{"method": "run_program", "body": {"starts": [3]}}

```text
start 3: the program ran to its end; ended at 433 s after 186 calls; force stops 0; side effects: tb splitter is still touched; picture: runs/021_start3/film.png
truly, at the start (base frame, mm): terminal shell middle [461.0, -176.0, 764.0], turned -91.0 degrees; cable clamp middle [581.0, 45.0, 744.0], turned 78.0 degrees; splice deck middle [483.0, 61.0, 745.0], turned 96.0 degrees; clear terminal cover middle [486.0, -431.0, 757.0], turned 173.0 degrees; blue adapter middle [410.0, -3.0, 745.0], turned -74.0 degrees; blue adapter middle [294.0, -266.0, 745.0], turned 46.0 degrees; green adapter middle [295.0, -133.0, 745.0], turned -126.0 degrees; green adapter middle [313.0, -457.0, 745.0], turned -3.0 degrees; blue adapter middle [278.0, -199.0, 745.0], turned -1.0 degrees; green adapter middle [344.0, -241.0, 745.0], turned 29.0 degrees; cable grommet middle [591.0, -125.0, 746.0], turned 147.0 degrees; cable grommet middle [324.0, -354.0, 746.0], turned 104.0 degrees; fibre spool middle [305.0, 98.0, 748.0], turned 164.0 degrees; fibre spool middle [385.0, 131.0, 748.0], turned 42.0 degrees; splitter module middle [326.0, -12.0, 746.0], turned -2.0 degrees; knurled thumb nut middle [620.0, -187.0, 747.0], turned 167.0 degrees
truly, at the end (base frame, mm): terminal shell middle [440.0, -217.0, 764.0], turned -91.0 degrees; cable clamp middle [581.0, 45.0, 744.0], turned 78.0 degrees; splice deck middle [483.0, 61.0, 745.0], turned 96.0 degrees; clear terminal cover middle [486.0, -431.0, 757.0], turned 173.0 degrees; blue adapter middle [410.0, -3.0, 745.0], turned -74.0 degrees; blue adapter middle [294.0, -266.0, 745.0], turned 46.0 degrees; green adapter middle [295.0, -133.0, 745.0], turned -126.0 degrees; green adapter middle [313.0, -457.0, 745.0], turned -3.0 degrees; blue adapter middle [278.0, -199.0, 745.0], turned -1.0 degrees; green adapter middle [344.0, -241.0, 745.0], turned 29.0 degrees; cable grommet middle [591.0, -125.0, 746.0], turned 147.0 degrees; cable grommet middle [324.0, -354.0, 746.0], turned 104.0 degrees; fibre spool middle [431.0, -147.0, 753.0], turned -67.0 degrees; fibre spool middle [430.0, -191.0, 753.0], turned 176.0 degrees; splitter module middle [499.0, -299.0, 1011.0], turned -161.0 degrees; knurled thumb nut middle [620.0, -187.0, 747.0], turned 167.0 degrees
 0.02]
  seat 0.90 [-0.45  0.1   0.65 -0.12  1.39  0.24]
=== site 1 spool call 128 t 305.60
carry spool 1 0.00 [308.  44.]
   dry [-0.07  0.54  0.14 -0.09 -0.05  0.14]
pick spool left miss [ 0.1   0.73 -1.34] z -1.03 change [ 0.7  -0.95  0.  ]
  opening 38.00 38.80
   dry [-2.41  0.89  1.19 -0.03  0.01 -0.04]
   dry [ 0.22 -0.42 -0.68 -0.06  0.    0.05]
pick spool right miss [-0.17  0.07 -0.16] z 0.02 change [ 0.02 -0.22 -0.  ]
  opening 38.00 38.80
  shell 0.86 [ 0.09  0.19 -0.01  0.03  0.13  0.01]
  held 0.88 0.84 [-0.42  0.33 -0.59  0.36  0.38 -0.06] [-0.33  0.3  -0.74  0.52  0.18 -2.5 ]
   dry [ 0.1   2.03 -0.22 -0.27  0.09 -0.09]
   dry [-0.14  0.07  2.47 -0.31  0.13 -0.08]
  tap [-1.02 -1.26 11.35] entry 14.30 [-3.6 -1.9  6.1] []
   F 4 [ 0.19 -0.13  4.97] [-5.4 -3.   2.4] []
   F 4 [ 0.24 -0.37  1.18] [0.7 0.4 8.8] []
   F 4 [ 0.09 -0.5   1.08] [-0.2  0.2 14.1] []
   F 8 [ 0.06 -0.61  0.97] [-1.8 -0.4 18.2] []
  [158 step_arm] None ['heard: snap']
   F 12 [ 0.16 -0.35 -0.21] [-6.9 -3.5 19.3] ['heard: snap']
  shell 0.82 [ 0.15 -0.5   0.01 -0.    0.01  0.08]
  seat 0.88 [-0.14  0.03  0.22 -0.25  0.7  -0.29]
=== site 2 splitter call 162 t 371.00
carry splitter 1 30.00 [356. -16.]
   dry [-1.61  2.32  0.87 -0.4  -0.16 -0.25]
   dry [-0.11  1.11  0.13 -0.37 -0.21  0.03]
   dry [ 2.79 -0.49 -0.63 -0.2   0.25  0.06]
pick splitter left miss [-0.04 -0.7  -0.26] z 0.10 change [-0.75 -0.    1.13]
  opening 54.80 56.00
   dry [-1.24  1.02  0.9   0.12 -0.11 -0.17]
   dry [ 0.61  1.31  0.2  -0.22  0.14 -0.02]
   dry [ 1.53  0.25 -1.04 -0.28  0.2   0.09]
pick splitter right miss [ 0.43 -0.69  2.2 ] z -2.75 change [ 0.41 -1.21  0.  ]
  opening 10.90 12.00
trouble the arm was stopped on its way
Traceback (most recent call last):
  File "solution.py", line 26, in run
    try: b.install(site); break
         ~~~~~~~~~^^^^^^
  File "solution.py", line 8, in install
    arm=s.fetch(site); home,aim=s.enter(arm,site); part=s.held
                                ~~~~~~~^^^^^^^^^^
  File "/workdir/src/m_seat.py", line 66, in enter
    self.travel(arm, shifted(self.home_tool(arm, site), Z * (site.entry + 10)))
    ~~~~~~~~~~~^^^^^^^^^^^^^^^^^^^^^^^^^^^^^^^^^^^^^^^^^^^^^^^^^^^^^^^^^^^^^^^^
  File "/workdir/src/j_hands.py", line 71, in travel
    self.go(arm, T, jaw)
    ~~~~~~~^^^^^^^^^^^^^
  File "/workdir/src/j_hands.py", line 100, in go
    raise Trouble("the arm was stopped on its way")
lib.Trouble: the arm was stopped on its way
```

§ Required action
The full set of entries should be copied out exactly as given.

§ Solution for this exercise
{"method": "run_program", "body": {"starts": [3]}}

```text
start 3: the program ran to its end; ended at 433 s after 186 calls; force stops 0; side effects: tb splitter is still touched; picture: runs/021_start3/film.png
truly, at the start (base frame, mm): terminal shell middle [461.0, -176.0, 764.0], turned -91.0 degrees; cable clamp middle [581.0, 45.0, 744.0], turned 78.0 degrees; splice deck middle [483.0, 61.0, 745.0], turned 96.0 degrees; clear terminal cover middle [486.0, -431.0, 757.0], turned 173.0 degrees; blue adapter middle [410.0, -3.0, 745.0], turned -74.0 degrees; blue adapter middle [294.0, -266.0, 745.0], turned 46.0 degrees; green adapter middle [295.0, -133.0, 745.0], turned -126.0 degrees; green adapter middle [313.0, -457.0, 745.0], turned -3.0 degrees; blue adapter middle [278.0, -199.0, 745.0], turned -1.0 degrees; green adapter middle [344.0, -241.0, 745.0], turned 29.0 degrees; cable grommet middle [591.0, -125.0, 746.0], turned 147.0 degrees; cable grommet middle [324.0, -354.0, 746.0], turned 104.0 degrees; fibre spool middle [305.0, 98.0, 748.0], turned 164.0 degrees; fibre spool middle [385.0, 131.0, 748.0], turned 42.0 degrees; splitter module middle [326.0, -12.0, 746.0], turned -2.0 degrees; knurled thumb nut middle [620.0, -187.0, 747.0], turned 167.0 degrees
truly, at the end (base frame, mm): terminal shell middle [440.0, -217.0, 764.0], turned -91.0 degrees; cable clamp middle [581.0, 45.0, 744.0], turned 78.0 degrees; splice deck middle [483.0, 61.0, 745.0], turned 96.0 degrees; clear terminal cover middle [486.0, -431.0, 757.0], turned 173.0 degrees; blue adapter middle [410.0, -3.0, 745.0], turned -74.0 degrees; blue adapter middle [294.0, -266.0, 745.0], turned 46.0 degrees; green adapter middle [295.0, -133.0, 745.0], turned -126.0 degrees; green adapter middle [313.0, -457.0, 745.0], turned -3.0 degrees; blue adapter middle [278.0, -199.0, 745.0], turned -1.0 degrees; green adapter middle [344.0, -241.0, 745.0], turned 29.0 degrees; cable grommet middle [591.0, -125.0, 746.0], turned 147.0 degrees; cable grommet middle [324.0, -354.0, 746.0], turned 104.0 degrees; fibre spool middle [431.0, -147.0, 753.0], turned -67.0 degrees; fibre spool middle [430.0, -191.0, 753.0], turned 176.0 degrees; splitter module middle [499.0, -299.0, 1011.0], turned -161.0 degrees; knurled thumb nut middle [620.0, -187.0, 747.0], turned 167.0 degrees
 0.02]
  seat 0.90 [-0.45  0.1   0.65 -0.12  1.39  0.24]
=== site 1 spool call 128 t 305.60
carry spool 1 0.00 [308.  44.]
   dry [-0.07  0.54  0.14 -0.09 -0.05  0.14]
pick spool left miss [ 0.1   0.73 -1.34] z -1.03 change [ 0.7  -0.95  0.  ]
  opening 38.00 38.80
   dry [-2.41  0.89  1.19 -0.03  0.01 -0.04]
   dry [ 0.22 -0.42 -0.68 -0.06  0.    0.05]
pick spool right miss [-0.17  0.07 -0.16] z 0.02 change [ 0.02 -0.22 -0.  ]
  opening 38.00 38.80
  shell 0.86 [ 0.09  0.19 -0.01  0.03  0.13  0.01]
  held 0.88 0.84 [-0.42  0.33 -0.59  0.36  0.38 -0.06] [-0.33  0.3  -0.74  0.52  0.18 -2.5 ]
   dry [ 0.1   2.03 -0.22 -0.27  0.09 -0.09]
   dry [-0.14  0.07  2.47 -0.31  0.13 -0.08]
  tap [-1.02 -1.26 11.35] entry 14.30 [-3.6 -1.9  6.1] []
   F 4 [ 0.19 -0.13  4.97] [-5.4 -3.   2.4] []
   F 4 [ 0.24 -0.37  1.18] [0.7 0.4 8.8] []
   F 4 [ 0.09 -0.5   1.08] [-0.2  0.2 14.1] []
   F 8 [ 0.06 -0.61  0.97] [-1.8 -0.4 18.2] []
  [158 step_arm] None ['heard: snap']
   F 12 [ 0.16 -0.35 -0.21] [-6.9 -3.5 19.3] ['heard: snap']
  shell 0.82 [ 0.15 -0.5   0.01 -0.    0.01  0.08]
  seat 0.88 [-0.14  0.03  0.22 -0.25  0.7  -0.29]
=== site 2 splitter call 162 t 371.00
carry splitter 1 30.00 [356. -16.]
   dry [-1.61  2.32  0.87 -0.4  -0.16 -0.25]
   dry [-0.11  1.11  0.13 -0.37 -0.21  0.03]
   dry [ 2.79 -0.49 -0.63 -0.2   0.25  0.06]
pick splitter left miss [-0.04 -0.7  -0.26] z 0.10 change [-0.75 -0.    1.13]
  opening 54.80 56.00
   dry [-1.24  1.02  0.9   0.12 -0.11 -0.17]
   dry [ 0.61  1.31  0.2  -0.22  0.14 -0.02]
   dry [ 1.53  0.25 -1.04 -0.28  0.2   0.09]
pick splitter right miss [ 0.43 -0.69  2.2 ] z -2.75 change [ 0.41 -1.21  0.  ]
  opening 10.90 12.00
trouble the arm was stopped on its way
Traceback (most recent call last):
  File "solution.py", line 26, in run
    try: b.install(site); break
         ~~~~~~~~~^^^^^^
  File "solution.py", line 8, in install
    arm=s.fetch(site); home,aim=s.enter(arm,site); part=s.held
                                ~~~~~~~^^^^^^^^^^
  File "/workdir/src/m_seat.py", line 66, in enter
    self.travel(arm, shifted(self.home_tool(arm, site), Z * (site.entry + 10)))
    ~~~~~~~~~~~^^^^^^^^^^^^^^^^^^^^^^^^^^^^^^^^^^^^^^^^^^^^^^^^^^^^^^^^^^^^^^^^
  File "/workdir/src/j_hands.py", line 71, in travel
    self.go(arm, T, jaw)
    ~~~~~~~^^^^^^^^^^^^^
  File "/workdir/src/j_hands.py", line 100, in go
    raise Trouble("the arm was stopped on its way")
lib.Trouble: the arm was stopped on its way
```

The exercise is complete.